C'était un méchant: je pouvais bien m'amuser un peu à l'effrayer. Même les chats font cela, après tout, avec d'innocentes souris.
Je le laissai reculer un moment puis, m'étant assez délectée de la scène, je fis un pas brusque en sa direction. Alors, il hurla et me poussa. Tentant de me réceptionner avec mes mains, je fis disparaître ma faux, pour laisser ces dernières libres, mais en vain: j'atterris sur mes fesses, pile sur un caillou pointu. Aïe!
C'était à se demander qui était l'animal à ne pas brusquer!
Alors, oui, c'est vrai...
Je donne l'impression de bien m'amuser, pour quelqu'un qui est en mission, et qui veut venger son ami. Mais pourquoi ne pas mêler l'utile à l'agréable, si cela ne mettait pas la mission en péril?

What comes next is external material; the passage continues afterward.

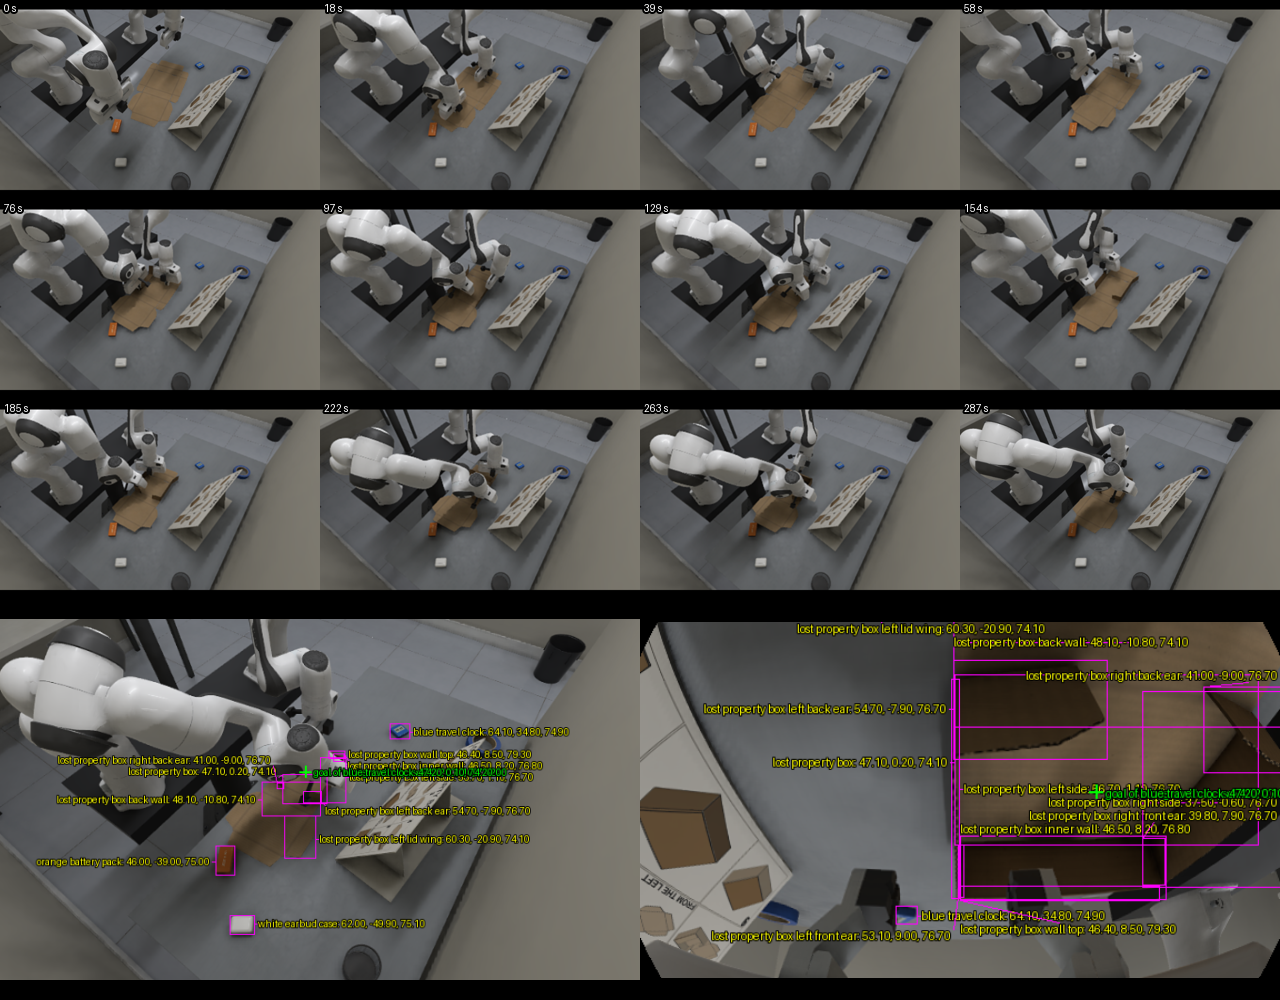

Il ne m'échapperait pas, c'était presque certain. Presque, parce qu'il n'y avait jamais de probabilité nulle... Mais elle était très faible, suffisamment pour que prenne le risque de m'amuser. Et puis... Si on le retrouvait mort de peur, les gens seraient plus facile à effrayer après, hantés par cette vision! C'était un investissement, en quelques sortes...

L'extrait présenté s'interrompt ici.